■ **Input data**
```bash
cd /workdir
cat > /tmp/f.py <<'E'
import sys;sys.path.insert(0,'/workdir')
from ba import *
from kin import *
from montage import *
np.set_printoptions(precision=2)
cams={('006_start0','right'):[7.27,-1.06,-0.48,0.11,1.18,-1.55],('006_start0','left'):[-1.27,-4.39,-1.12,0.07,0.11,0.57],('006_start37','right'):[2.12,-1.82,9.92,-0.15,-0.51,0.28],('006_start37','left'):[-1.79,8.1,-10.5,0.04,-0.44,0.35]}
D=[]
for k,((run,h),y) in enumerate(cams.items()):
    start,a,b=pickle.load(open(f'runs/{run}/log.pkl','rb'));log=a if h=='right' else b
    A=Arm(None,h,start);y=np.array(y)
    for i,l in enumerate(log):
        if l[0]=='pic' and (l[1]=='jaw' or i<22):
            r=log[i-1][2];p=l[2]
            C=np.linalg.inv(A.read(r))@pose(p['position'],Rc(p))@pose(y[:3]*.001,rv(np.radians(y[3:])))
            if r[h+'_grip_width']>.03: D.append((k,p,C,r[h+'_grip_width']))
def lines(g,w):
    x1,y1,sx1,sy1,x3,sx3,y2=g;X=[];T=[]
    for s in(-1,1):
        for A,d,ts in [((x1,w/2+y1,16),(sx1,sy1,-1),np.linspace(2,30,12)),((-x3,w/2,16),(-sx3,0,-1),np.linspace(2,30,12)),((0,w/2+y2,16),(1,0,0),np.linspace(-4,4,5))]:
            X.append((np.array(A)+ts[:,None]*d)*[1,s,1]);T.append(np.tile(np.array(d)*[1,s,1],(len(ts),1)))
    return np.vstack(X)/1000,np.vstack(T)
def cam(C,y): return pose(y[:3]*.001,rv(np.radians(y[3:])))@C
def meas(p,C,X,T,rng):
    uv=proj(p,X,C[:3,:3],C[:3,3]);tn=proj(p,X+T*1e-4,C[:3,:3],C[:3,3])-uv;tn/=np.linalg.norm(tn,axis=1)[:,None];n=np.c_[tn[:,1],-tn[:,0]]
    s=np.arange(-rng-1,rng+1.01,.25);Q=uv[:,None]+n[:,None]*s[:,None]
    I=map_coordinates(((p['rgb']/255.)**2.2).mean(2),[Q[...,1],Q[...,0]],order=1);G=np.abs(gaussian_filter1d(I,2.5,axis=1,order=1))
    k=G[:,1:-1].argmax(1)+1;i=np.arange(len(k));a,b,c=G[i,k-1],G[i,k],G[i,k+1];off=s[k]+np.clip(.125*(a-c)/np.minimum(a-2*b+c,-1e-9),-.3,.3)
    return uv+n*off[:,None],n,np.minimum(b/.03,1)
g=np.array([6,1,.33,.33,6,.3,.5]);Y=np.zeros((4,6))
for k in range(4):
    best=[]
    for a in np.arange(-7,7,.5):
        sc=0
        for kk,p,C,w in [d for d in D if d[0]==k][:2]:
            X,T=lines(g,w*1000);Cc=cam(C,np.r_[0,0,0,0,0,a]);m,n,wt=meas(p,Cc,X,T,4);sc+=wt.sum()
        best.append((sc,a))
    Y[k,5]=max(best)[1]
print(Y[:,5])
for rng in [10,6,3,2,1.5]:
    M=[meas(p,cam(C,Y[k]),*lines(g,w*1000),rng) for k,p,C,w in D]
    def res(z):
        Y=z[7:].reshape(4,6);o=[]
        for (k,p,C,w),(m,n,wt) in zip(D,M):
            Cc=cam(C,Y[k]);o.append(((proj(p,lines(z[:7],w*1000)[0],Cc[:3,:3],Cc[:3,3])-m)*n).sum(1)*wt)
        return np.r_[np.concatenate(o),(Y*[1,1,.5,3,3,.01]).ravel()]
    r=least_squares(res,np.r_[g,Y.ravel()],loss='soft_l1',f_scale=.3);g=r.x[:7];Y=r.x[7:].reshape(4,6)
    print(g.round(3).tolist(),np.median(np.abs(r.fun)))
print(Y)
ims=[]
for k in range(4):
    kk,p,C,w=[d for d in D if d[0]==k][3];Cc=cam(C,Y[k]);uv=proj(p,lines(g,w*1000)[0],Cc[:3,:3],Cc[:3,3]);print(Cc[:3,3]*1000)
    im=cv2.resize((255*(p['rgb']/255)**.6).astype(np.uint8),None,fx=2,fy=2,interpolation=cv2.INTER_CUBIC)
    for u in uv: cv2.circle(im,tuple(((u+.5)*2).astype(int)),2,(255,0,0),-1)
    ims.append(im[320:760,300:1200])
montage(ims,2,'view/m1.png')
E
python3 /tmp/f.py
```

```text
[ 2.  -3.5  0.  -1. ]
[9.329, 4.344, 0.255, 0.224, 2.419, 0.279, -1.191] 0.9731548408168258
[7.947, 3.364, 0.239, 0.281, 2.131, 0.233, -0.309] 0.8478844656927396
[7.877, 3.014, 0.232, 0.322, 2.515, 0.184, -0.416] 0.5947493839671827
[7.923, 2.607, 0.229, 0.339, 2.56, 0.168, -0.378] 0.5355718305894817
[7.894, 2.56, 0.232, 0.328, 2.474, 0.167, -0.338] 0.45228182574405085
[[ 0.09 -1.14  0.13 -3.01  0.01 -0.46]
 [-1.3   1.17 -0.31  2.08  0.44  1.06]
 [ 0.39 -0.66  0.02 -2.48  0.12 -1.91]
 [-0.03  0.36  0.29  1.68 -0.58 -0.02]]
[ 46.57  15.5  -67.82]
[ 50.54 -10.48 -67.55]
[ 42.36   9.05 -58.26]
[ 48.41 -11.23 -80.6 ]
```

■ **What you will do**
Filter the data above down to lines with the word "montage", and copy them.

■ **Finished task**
from montage import *
montage(ims,2,'view/m1.png')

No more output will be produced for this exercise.